Along the coast of the Red Sea lies where the Aksum Empire developed. The empire also developed from parts of Arabian Peninsula. The empire is said to have formed around 400B.C. Solomon's son and the Queen of Sheba are said to have created the land. Around A.D.100 the country began to rise and grow strong in wealth and power. The kingdom reached its peak under King Ezana. He ruled the country for about forty years in the 300's. During his rule, the country expanded and became the center of trading through East Africa and Southeast Asia.
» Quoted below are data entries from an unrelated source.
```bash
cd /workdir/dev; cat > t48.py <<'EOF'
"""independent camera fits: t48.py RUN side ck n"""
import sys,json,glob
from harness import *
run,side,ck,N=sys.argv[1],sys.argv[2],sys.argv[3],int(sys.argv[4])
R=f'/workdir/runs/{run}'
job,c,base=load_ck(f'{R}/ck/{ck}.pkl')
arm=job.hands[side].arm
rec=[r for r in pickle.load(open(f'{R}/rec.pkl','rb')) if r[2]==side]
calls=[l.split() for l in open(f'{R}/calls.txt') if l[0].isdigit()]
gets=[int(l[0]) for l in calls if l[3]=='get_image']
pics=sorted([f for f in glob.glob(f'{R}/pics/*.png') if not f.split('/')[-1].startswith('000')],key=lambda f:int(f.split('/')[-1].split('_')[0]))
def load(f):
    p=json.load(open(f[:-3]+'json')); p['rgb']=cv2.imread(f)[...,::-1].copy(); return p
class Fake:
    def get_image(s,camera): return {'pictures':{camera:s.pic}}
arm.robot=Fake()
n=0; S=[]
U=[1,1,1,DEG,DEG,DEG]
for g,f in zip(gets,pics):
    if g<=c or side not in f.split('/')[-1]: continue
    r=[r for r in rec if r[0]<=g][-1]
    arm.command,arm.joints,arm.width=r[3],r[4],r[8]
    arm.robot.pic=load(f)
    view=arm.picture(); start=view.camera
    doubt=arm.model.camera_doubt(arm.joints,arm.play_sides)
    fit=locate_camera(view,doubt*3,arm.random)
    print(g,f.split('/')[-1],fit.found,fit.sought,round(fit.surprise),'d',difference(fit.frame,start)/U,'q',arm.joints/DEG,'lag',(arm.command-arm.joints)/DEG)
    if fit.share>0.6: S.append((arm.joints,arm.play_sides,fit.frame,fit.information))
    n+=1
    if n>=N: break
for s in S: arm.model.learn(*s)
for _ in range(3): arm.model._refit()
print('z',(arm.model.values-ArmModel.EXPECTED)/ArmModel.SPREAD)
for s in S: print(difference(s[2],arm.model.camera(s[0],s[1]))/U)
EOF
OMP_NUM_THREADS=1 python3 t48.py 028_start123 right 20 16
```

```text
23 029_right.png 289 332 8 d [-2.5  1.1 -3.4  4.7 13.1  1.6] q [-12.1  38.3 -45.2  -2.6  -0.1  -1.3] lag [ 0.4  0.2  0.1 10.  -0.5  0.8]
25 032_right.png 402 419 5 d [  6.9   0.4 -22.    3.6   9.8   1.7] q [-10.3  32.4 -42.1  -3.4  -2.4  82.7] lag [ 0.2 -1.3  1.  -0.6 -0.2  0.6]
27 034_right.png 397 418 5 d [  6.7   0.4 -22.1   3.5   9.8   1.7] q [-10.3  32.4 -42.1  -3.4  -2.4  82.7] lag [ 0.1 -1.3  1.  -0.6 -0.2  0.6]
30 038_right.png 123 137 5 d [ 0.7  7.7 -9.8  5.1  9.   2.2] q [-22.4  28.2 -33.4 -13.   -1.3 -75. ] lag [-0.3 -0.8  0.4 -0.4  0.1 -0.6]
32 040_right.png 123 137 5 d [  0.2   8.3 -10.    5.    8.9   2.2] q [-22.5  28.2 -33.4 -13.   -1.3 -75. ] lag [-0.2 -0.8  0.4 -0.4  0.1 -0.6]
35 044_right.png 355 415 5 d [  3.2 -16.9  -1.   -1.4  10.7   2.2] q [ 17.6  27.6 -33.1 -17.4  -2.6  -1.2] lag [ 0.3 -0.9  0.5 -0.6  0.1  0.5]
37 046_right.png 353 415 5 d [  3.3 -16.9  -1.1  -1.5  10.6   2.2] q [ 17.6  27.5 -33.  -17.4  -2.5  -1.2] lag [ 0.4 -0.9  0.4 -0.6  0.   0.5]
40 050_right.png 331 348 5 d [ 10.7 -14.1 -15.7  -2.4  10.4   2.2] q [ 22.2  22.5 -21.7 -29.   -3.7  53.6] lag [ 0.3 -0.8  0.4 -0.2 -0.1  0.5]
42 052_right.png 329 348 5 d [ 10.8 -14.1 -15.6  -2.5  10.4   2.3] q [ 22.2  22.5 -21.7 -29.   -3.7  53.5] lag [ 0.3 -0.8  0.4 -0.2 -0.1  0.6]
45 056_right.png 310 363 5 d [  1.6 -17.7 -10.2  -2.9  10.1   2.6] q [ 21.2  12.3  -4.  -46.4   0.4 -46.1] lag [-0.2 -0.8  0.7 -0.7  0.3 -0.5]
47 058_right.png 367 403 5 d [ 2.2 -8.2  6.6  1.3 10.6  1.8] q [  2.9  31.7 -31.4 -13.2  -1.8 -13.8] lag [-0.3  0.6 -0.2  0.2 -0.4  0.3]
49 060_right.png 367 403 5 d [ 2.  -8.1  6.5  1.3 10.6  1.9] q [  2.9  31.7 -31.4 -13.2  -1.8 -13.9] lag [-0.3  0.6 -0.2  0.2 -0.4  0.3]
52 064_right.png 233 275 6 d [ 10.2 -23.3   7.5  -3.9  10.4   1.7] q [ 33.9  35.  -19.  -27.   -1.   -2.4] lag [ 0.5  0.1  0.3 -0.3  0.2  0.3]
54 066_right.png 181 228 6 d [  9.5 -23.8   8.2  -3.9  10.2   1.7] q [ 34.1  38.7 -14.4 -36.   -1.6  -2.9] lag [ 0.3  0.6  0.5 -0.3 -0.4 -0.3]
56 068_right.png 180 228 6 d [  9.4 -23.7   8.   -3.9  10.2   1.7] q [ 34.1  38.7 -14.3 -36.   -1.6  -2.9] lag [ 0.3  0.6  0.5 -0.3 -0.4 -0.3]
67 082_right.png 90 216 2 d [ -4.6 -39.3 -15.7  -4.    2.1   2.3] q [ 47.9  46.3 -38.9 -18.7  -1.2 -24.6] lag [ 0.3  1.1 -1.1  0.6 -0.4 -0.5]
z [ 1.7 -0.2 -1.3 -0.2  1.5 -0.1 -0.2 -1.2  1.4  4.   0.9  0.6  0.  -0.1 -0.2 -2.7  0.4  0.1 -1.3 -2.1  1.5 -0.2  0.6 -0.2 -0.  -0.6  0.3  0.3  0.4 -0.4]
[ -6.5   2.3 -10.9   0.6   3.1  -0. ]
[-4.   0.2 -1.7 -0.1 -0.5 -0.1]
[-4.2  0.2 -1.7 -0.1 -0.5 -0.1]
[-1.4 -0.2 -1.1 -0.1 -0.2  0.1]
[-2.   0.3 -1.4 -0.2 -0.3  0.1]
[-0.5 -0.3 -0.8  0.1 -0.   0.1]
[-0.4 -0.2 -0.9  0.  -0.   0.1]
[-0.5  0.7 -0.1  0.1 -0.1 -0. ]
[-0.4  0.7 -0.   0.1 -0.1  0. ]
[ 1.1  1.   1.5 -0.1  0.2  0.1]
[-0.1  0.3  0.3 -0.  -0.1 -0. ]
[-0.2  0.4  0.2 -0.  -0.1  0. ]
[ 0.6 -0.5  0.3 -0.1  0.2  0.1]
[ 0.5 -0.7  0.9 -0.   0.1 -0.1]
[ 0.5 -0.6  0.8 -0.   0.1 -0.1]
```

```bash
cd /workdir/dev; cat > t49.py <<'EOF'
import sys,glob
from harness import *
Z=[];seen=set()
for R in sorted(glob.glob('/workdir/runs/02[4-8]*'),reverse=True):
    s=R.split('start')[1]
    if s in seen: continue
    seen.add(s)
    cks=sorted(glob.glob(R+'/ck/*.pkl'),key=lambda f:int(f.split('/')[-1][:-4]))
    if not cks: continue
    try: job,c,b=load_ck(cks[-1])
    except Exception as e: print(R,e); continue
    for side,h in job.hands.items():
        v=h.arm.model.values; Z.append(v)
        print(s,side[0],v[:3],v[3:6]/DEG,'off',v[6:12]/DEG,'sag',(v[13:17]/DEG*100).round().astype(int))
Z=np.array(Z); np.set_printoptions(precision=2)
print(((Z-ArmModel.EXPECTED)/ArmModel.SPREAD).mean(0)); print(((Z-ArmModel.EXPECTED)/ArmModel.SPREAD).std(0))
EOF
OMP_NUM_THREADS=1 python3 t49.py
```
While he King Ezana was in power, he converted to Christianity. This made everyone else want to be more like the king. " He was a devout Christian and Christianity became the major religion of the kingdom." People from all over Asia and Africa came and traded in Askum. They had many different trade routes running throughout the east coast of Africa. The people many items such as salt, gold, ivory, gems, cloth, glass, and olive oil. The empire fell around 940. A foreign queen came and attacked the empire with brute force. After all the fighting, the Zagwe Dynasty had taken over the empire.